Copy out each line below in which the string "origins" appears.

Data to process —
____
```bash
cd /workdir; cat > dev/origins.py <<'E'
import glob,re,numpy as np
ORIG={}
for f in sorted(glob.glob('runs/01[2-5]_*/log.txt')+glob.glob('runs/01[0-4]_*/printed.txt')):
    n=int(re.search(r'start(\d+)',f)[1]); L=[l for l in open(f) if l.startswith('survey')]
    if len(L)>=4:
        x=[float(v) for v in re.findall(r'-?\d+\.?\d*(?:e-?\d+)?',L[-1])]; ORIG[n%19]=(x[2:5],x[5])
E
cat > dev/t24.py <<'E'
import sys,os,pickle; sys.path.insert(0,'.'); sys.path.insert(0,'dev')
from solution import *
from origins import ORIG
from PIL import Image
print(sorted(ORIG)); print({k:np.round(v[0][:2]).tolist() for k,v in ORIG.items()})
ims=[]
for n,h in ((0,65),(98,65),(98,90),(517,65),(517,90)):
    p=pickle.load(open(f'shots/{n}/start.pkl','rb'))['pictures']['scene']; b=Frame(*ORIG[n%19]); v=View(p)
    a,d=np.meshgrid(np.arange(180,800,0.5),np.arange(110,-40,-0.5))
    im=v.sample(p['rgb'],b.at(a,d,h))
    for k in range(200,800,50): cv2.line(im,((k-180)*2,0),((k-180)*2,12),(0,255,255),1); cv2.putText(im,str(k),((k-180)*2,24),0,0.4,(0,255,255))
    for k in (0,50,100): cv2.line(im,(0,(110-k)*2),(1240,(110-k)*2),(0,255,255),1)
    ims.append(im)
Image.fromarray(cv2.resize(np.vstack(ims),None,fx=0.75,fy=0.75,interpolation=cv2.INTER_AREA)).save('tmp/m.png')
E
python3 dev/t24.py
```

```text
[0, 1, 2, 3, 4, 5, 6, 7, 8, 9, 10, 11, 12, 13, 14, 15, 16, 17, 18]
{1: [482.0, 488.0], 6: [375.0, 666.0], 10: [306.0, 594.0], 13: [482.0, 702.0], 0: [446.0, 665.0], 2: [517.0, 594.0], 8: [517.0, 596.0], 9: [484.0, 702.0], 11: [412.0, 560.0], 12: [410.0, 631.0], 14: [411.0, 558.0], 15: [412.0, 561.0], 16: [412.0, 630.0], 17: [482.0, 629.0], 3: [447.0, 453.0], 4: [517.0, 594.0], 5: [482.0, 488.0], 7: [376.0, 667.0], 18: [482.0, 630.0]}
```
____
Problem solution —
cd /workdir; cat > dev/origins.py <<'E'
from origins import ORIG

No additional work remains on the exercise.